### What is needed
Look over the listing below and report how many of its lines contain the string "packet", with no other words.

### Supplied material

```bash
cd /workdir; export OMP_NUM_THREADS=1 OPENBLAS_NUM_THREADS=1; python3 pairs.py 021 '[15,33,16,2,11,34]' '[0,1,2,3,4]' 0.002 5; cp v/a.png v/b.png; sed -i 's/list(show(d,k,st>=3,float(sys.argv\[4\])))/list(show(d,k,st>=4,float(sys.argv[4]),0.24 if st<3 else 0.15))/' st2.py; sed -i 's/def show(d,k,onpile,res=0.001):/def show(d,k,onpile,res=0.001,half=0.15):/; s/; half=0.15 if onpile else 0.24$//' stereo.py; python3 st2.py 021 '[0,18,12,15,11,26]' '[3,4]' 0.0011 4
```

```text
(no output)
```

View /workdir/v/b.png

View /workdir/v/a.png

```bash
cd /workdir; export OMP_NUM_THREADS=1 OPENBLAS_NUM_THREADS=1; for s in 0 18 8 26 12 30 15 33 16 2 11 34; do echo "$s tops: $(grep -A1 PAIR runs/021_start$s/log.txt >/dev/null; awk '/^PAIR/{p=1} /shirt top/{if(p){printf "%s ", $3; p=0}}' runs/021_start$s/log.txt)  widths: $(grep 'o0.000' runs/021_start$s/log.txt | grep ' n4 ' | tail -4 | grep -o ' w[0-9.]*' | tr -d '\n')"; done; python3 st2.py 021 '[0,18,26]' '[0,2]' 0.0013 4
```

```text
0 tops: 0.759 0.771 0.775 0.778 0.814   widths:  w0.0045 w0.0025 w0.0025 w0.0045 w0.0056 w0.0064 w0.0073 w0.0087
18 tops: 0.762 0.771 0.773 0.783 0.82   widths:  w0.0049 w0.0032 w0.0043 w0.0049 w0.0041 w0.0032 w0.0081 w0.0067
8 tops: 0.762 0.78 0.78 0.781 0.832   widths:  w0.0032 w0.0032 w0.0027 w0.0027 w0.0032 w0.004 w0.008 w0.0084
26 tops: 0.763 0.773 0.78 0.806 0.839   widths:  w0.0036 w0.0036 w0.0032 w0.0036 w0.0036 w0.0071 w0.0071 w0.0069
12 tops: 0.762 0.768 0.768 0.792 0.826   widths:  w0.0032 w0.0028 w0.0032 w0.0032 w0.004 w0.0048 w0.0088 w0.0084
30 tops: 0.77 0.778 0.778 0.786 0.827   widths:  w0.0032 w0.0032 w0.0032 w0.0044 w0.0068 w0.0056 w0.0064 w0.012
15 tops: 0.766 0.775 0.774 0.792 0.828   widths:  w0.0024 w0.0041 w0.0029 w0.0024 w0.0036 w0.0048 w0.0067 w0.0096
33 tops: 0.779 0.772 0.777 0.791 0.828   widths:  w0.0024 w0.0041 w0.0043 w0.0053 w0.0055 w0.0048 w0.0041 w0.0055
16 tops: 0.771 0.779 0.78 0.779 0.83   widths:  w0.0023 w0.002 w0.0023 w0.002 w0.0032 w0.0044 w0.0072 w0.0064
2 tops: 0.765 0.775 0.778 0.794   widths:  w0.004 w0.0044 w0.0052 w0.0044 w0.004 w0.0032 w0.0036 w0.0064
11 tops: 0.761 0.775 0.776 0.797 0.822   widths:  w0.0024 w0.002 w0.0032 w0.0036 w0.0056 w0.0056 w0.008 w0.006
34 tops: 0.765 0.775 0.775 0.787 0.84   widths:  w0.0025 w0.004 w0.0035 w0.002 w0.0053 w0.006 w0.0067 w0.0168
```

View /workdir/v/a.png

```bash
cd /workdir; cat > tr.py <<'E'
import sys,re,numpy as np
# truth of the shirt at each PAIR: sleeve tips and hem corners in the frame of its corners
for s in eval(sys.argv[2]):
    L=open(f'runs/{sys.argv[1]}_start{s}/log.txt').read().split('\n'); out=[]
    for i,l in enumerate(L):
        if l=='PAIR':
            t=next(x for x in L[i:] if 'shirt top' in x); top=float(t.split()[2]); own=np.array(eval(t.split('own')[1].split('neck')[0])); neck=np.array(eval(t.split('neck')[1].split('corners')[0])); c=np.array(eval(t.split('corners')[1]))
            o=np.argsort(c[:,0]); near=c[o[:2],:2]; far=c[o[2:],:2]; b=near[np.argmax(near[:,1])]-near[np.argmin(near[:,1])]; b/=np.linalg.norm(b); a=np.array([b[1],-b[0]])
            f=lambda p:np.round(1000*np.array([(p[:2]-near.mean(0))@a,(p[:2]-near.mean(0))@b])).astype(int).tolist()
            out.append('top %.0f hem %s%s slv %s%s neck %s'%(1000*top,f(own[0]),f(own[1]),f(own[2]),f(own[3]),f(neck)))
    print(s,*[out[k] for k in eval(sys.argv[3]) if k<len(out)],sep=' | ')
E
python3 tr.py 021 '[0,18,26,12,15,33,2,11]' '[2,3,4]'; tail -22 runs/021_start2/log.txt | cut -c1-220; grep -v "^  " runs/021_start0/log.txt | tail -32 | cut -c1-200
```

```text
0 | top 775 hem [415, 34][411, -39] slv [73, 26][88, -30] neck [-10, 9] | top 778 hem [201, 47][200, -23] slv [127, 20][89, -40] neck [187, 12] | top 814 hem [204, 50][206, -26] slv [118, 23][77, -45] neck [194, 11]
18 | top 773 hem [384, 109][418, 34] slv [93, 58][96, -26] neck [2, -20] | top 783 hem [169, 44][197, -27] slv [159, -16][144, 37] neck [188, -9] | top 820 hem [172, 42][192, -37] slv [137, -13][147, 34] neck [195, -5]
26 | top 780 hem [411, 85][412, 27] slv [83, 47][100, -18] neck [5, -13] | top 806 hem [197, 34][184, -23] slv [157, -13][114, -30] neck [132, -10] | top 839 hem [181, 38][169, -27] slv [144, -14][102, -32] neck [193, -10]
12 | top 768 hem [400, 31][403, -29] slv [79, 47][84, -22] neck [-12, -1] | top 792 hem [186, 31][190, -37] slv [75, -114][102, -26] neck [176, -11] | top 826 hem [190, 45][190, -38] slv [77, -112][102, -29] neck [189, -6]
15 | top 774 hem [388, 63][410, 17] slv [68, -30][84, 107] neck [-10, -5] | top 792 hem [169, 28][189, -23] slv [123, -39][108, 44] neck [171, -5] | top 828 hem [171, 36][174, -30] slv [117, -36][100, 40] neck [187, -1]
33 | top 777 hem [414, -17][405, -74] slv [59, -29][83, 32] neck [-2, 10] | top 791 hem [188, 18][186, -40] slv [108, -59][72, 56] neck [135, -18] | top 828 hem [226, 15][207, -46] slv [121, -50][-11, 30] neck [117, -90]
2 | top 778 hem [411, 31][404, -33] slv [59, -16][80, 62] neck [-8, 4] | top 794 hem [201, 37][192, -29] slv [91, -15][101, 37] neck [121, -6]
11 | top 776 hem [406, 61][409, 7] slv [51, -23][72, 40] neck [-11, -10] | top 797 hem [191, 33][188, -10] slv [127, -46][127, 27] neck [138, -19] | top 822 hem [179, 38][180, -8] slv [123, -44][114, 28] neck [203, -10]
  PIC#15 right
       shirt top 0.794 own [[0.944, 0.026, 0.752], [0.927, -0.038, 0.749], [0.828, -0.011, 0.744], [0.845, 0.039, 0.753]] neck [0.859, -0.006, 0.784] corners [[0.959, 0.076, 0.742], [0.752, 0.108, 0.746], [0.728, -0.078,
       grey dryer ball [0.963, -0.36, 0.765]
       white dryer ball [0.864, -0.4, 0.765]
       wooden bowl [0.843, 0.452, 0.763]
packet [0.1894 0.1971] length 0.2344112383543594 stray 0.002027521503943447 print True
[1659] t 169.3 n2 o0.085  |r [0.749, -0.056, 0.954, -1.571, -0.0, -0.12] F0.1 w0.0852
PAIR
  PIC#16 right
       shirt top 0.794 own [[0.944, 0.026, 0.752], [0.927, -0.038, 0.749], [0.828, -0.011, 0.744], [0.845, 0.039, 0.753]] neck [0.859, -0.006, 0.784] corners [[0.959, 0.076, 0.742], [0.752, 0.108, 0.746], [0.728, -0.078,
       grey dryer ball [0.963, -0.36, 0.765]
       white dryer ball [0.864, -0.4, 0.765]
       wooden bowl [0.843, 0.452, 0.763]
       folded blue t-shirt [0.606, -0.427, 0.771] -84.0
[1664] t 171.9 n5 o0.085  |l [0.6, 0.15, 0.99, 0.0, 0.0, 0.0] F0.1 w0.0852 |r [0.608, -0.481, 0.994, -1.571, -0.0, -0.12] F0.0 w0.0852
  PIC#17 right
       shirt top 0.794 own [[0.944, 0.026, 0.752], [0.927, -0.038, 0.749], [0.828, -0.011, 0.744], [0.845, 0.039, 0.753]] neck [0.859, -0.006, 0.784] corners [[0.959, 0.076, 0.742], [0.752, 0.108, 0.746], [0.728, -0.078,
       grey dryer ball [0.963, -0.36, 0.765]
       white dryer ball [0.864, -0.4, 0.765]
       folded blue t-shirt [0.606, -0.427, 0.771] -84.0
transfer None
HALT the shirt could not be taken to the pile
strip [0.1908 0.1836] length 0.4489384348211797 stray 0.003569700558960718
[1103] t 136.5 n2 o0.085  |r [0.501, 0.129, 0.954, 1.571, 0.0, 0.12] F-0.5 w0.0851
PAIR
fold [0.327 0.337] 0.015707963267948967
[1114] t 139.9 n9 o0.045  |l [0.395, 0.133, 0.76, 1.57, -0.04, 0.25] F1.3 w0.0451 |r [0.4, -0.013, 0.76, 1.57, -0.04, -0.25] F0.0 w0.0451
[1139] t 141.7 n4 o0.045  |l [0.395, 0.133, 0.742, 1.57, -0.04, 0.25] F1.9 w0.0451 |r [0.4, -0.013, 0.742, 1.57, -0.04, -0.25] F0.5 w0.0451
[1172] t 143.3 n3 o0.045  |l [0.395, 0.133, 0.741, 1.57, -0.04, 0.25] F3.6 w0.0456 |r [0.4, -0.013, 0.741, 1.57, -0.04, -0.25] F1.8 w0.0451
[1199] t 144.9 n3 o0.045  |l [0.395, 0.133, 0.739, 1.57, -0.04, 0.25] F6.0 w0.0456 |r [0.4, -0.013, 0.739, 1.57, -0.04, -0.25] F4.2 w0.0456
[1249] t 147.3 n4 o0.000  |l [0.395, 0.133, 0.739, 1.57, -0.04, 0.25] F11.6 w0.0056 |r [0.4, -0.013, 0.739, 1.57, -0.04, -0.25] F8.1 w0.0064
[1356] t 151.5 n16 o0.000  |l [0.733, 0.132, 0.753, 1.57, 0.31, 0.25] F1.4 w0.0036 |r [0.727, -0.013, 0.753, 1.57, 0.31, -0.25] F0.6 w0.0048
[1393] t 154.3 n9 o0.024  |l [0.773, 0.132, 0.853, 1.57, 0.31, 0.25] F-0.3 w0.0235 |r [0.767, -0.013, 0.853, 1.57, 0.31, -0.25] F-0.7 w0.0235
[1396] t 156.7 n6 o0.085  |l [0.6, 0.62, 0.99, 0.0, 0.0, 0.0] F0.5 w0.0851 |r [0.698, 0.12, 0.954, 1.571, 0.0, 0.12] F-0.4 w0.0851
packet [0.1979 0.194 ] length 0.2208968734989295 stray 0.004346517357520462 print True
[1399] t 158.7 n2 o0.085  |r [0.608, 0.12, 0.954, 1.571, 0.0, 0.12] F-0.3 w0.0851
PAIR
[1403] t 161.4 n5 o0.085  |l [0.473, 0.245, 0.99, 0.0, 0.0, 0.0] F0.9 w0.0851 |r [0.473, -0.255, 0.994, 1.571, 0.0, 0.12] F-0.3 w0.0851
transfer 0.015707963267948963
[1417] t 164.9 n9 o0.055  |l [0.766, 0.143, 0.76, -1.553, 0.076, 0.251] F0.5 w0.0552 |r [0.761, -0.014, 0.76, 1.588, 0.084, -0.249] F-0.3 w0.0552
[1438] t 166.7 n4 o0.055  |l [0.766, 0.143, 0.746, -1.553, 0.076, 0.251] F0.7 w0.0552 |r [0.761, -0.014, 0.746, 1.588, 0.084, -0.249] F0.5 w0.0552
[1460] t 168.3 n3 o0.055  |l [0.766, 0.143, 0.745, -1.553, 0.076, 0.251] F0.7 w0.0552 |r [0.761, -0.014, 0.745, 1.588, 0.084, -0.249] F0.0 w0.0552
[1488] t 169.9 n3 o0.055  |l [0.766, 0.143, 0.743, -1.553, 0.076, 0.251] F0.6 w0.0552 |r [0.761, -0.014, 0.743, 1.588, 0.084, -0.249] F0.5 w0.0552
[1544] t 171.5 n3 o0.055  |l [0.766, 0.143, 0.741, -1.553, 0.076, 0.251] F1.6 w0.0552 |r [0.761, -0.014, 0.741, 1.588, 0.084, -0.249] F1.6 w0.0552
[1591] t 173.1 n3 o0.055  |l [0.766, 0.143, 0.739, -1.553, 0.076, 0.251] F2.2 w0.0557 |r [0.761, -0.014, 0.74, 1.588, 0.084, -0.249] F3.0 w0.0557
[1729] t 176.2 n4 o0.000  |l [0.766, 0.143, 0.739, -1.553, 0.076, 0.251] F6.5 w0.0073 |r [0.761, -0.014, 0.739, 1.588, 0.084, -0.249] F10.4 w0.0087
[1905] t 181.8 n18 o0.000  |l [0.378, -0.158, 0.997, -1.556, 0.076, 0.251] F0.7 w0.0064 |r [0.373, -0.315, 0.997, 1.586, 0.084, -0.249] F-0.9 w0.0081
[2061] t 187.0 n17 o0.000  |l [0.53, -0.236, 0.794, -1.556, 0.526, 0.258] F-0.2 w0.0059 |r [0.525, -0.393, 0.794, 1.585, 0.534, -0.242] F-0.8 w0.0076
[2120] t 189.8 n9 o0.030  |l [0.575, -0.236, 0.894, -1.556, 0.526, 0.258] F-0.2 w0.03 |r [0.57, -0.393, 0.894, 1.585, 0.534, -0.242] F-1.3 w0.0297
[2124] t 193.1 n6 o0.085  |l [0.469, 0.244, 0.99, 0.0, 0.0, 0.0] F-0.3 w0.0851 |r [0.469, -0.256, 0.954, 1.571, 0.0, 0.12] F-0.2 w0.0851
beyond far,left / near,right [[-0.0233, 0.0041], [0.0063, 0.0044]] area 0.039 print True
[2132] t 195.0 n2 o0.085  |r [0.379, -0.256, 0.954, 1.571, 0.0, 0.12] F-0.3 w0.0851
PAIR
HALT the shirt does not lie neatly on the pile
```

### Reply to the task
2